Yo a usted lo conozco, dice el hombre sólido, supremo economista de la Banca d'Italia, Bankitalia, profundamente romano, moralmente indestructible, devoto de una filósofa boloñesa, su mujer, mi professoressa X. Y conozco a su amigo, dice el economista, y mi amigo se acerca, Fulvio sonriente y soñador, filosófico, redactando un mensaje en su teléfono, saludándome con las cejas, sin mirarme, tocándome el hombro, pasando de largo, metiéndose en el bar. Quédate, le digo a Fulvio, y no me oye. Su amigo es policía, dice el economista. Vigila a Colonna, lo he visto otras veces, o es policía o agente de alguna policía paralela, guardaespaldas, guarda di corpo, dice, y suena a violencia.

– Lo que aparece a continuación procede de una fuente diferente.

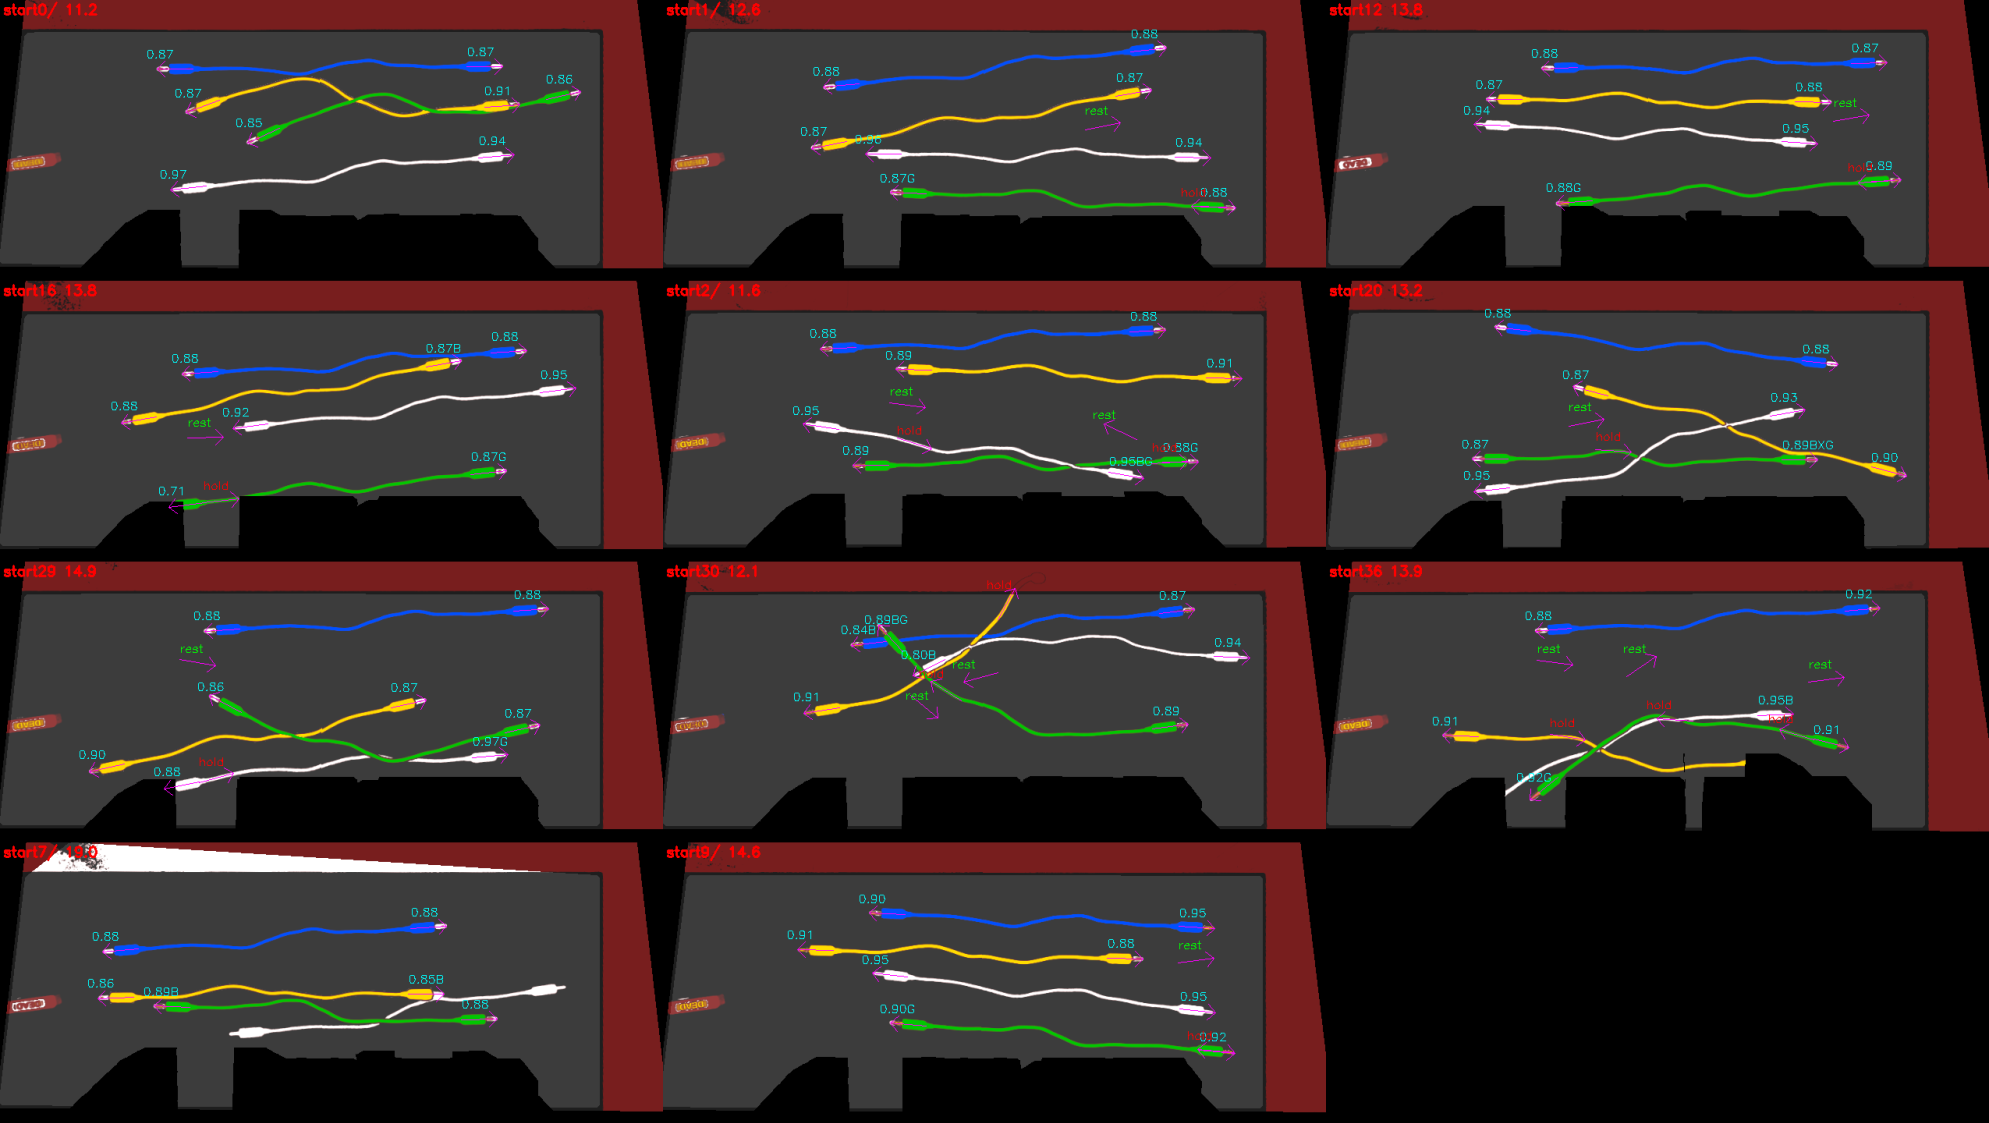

El economista sufre hoy un síndrome de autoridad en tensión, acosada y dolorosa, aunque yo lo he conocido más tranquilo, en otro tiempo, encantado por el placer inconsciente del privilegio y el poder, adorable, aceptando responsablemente el deber de su superioridad, para la que ha recibido entrenamiento sentimental, físico, práctico, moral y político. Es un hombre estética, erótica, éticamente, inquebrantablemente superior, ahora un poco descompuesto a la puerta del Caffè Boiardo. Su amigo probablemente me haya hecho una foto con el móvil, y me da lo mismo, dígaselo usted, y usted probablemente lleve una chinche o un nido de chinches encima, grabándome, micrófonos, microspie, dice literalmente. Le tiembla la voz, destemplada, rotas las reglas de saludo y superioridad y sumisión que establece con quienes le caen cerca, no por vanidad ni arrogancia, sino por educación y entrenamiento en el respeto a sí mismo. Toda inseguridad o duda es una mancha, una pérdida de sí mismo, diría yo, y ahora lo veo inseguro, dubitativo en la determinación con que se enfrenta a su espía o perseguidor, a mí.